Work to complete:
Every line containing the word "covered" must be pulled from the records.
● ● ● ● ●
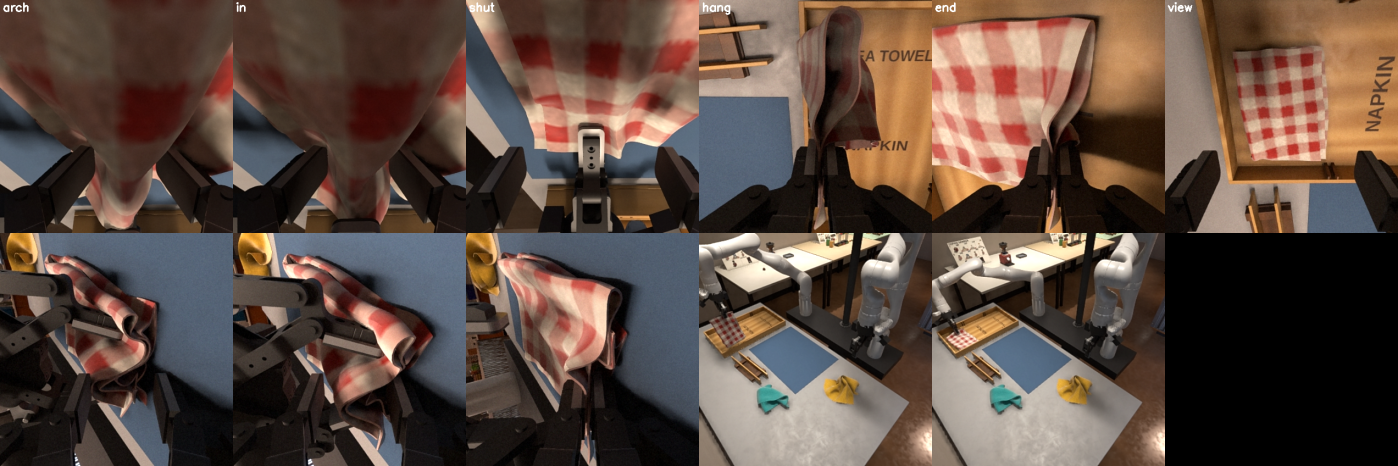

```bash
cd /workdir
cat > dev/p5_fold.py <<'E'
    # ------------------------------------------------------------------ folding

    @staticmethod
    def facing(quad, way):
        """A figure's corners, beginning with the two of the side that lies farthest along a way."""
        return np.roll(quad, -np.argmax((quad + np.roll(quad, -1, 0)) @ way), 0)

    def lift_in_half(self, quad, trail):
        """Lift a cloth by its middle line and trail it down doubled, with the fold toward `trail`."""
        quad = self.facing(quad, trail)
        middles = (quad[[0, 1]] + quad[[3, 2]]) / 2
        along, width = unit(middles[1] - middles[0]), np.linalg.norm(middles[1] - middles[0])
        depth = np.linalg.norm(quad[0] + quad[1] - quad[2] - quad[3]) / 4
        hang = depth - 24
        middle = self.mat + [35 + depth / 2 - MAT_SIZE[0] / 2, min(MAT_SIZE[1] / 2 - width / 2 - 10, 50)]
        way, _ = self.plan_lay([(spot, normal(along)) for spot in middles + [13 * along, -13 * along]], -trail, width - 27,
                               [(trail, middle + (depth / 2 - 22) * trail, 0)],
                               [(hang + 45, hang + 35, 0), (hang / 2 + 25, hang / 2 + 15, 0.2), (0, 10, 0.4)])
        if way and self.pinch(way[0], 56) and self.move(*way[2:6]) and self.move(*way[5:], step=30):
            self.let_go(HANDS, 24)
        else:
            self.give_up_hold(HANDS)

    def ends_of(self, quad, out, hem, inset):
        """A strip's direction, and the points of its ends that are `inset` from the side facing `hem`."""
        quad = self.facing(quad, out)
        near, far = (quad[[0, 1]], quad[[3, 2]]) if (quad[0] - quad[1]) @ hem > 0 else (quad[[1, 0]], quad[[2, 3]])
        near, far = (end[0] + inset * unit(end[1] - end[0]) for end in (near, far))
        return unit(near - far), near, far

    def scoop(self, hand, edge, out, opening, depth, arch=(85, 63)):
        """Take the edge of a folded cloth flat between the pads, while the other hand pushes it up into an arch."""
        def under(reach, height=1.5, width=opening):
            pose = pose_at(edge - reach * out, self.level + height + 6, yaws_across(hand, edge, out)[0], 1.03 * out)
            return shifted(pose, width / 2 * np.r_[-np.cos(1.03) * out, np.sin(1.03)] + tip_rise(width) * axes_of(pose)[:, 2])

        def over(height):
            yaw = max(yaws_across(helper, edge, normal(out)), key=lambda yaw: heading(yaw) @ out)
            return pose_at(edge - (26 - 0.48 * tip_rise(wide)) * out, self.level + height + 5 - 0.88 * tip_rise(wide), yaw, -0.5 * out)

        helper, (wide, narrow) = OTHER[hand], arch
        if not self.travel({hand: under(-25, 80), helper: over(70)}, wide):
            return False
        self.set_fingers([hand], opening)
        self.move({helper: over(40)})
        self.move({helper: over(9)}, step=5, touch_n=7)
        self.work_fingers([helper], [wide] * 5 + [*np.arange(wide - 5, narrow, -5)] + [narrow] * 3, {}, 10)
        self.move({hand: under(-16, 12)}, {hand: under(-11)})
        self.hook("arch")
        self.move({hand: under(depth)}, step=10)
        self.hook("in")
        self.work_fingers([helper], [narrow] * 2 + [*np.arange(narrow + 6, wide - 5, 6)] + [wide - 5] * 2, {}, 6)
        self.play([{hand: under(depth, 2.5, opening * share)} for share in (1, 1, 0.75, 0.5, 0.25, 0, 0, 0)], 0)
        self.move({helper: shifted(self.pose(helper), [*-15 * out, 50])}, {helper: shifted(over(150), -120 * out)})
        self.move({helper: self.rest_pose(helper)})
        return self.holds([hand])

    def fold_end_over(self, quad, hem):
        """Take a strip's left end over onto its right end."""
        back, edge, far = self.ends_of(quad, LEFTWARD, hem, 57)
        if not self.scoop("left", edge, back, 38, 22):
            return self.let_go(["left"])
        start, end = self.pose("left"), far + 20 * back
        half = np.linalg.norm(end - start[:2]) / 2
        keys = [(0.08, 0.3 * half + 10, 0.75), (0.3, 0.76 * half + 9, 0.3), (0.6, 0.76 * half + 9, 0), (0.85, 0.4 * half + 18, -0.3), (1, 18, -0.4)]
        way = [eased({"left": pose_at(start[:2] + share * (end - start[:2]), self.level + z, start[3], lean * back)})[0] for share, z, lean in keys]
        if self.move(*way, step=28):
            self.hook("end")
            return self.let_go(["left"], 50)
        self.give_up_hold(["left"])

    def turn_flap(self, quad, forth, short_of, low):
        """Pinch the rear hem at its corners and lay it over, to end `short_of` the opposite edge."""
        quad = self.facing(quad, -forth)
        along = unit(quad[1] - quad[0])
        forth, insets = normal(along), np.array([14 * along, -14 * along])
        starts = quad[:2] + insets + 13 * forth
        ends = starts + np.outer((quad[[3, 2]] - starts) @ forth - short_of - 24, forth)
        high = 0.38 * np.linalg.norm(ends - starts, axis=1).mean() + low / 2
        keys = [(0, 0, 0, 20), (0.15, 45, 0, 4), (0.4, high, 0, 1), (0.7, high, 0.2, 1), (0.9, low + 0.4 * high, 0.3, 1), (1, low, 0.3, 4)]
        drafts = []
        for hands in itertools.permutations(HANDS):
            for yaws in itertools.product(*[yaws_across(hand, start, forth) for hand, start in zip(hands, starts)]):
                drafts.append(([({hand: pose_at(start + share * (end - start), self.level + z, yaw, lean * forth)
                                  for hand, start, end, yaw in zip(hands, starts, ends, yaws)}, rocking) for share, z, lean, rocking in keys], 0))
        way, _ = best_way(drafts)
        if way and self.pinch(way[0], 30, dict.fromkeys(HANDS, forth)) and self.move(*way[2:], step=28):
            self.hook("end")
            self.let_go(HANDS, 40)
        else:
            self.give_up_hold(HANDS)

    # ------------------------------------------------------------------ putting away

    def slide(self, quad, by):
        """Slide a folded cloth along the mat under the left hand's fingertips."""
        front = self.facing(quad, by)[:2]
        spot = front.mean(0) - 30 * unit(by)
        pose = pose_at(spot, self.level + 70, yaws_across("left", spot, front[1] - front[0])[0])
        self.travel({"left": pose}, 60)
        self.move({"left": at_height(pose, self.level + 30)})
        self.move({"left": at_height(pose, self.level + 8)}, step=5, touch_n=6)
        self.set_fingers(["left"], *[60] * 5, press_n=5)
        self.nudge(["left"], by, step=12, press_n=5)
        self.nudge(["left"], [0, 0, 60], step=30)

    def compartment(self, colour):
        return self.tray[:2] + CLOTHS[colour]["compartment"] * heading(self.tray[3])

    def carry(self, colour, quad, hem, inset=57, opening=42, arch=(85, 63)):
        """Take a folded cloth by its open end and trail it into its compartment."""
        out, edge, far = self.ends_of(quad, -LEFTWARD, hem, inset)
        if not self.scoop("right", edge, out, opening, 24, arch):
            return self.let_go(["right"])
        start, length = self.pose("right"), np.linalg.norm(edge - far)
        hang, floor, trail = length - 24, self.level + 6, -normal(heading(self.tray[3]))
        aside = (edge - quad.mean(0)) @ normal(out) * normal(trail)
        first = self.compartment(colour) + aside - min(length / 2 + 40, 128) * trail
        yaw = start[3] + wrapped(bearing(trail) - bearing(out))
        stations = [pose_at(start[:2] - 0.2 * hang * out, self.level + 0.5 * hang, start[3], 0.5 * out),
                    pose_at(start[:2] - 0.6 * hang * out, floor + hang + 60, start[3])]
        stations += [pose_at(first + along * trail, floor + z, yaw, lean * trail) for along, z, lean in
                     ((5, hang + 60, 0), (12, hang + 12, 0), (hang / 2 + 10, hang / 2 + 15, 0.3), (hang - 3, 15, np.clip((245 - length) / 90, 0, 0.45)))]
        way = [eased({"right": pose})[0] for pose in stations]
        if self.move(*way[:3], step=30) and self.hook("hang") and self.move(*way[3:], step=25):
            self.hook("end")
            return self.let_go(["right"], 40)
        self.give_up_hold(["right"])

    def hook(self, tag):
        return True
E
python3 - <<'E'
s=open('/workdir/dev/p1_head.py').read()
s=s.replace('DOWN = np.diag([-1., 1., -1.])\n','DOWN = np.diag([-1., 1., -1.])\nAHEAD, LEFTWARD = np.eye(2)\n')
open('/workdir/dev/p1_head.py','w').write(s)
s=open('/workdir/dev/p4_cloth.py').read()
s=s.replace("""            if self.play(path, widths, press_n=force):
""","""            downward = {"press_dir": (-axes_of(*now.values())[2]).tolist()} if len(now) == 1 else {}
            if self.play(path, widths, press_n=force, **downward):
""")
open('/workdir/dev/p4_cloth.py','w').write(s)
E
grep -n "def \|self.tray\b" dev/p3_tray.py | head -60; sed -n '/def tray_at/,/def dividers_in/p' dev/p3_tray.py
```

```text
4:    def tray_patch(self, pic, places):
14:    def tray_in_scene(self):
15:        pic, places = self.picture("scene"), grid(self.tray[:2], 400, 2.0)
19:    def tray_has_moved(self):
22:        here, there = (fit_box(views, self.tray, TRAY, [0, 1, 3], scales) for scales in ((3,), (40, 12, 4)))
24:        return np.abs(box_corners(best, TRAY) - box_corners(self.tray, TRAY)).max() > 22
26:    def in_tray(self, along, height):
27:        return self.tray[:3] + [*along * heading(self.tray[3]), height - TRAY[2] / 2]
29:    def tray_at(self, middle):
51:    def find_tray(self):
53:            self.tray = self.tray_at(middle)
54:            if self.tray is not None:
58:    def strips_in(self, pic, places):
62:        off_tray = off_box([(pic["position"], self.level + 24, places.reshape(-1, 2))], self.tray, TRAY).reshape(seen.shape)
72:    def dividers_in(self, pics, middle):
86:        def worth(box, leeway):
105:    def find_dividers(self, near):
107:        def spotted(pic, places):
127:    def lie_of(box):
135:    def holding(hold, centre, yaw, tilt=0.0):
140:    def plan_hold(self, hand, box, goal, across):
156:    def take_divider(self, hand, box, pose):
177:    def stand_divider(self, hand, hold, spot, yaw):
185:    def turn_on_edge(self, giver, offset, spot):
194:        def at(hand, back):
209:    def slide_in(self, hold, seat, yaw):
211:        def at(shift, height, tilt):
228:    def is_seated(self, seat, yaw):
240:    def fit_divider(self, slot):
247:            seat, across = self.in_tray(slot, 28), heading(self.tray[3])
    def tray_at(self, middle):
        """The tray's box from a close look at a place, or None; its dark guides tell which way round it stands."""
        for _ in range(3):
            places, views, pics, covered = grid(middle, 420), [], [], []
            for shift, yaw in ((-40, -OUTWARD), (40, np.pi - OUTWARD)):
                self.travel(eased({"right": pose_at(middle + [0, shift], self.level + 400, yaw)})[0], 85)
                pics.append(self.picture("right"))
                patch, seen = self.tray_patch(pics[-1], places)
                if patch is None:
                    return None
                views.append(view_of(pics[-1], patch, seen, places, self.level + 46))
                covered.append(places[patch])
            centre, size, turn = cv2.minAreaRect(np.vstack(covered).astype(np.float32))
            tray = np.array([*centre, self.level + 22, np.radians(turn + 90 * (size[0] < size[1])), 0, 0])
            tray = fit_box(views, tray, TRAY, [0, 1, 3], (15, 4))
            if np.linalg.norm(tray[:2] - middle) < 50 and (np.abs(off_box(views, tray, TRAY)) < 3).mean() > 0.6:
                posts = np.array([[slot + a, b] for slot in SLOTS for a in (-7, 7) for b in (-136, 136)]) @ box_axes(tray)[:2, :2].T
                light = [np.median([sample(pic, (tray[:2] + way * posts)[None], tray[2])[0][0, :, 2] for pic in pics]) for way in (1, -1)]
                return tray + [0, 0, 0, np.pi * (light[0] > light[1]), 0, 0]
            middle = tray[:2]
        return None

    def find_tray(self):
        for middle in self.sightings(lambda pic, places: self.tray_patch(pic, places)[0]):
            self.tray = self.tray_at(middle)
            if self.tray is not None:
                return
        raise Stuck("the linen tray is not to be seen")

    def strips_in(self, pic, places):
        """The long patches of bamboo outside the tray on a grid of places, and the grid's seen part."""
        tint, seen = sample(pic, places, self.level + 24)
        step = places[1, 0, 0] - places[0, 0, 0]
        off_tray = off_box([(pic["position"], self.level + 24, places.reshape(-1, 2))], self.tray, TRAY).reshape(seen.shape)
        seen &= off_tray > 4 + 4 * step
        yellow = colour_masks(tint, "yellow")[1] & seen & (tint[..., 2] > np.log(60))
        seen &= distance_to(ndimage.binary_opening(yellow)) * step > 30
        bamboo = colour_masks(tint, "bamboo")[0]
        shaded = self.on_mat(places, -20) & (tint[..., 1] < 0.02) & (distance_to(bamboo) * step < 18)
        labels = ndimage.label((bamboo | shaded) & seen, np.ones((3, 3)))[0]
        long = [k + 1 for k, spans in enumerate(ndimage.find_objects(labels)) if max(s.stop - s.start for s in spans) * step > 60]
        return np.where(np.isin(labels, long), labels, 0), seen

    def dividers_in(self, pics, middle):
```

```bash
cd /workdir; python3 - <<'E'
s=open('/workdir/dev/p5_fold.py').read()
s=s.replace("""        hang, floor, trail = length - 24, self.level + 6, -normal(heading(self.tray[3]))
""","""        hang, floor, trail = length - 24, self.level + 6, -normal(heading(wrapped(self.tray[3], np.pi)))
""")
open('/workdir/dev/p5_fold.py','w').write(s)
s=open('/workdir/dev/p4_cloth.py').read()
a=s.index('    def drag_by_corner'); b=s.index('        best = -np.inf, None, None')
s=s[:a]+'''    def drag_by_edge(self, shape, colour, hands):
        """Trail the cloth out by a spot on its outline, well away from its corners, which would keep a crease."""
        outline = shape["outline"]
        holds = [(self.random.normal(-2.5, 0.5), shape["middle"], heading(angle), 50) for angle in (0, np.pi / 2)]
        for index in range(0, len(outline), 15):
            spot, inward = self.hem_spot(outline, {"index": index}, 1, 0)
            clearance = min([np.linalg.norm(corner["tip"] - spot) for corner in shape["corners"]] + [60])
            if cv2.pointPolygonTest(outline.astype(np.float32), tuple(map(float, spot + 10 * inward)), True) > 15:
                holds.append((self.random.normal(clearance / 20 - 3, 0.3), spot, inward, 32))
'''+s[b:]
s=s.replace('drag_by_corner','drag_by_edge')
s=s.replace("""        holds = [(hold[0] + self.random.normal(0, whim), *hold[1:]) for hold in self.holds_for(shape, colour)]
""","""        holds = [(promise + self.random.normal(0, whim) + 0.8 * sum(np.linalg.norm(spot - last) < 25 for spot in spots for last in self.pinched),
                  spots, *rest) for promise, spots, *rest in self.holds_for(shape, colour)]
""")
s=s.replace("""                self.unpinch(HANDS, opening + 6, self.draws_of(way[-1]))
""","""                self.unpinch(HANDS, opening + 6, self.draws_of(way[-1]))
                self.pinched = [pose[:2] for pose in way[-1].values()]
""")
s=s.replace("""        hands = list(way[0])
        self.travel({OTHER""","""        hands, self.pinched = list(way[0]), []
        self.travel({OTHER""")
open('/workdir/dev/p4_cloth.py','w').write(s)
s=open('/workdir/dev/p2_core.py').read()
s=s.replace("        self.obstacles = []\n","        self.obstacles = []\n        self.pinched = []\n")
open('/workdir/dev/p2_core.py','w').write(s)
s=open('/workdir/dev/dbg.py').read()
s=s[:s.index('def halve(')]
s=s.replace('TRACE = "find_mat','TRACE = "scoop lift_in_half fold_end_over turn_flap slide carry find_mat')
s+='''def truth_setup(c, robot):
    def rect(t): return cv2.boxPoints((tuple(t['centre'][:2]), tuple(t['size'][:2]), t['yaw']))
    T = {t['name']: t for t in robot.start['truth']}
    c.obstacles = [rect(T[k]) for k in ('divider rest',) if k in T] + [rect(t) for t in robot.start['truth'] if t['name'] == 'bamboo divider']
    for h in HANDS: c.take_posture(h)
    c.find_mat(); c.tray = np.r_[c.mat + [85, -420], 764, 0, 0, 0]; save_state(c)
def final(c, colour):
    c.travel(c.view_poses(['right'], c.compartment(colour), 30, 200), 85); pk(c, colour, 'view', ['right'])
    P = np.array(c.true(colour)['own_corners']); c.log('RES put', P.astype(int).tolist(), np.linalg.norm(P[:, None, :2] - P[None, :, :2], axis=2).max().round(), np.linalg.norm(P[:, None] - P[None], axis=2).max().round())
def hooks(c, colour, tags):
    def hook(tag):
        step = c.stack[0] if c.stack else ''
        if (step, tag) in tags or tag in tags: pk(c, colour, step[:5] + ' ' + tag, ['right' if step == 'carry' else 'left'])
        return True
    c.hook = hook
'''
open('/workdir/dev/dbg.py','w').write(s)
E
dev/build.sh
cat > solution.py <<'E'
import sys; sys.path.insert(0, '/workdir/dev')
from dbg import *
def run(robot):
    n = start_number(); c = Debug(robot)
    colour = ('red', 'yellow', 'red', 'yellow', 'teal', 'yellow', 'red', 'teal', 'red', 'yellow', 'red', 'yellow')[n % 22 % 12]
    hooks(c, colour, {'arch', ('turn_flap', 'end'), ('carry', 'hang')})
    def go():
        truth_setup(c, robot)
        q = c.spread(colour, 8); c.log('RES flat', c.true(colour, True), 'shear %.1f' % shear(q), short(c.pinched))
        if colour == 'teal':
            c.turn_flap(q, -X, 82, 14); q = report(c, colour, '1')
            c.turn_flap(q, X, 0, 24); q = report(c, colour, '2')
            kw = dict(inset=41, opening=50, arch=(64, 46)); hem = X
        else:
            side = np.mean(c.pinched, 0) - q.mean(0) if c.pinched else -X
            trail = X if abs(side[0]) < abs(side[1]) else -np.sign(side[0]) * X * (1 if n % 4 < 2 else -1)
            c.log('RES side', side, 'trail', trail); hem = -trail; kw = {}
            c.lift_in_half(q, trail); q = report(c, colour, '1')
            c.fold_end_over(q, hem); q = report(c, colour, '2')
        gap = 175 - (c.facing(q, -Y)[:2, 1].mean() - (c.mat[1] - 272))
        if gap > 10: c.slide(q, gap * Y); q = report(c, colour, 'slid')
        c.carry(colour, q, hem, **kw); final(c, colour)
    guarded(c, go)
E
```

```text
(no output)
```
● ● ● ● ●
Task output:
            places, views, pics, covered = grid(middle, 420), [], [], []
                covered.append(places[patch])
            centre, size, turn = cv2.minAreaRect(np.vstack(covered).astype(np.float32))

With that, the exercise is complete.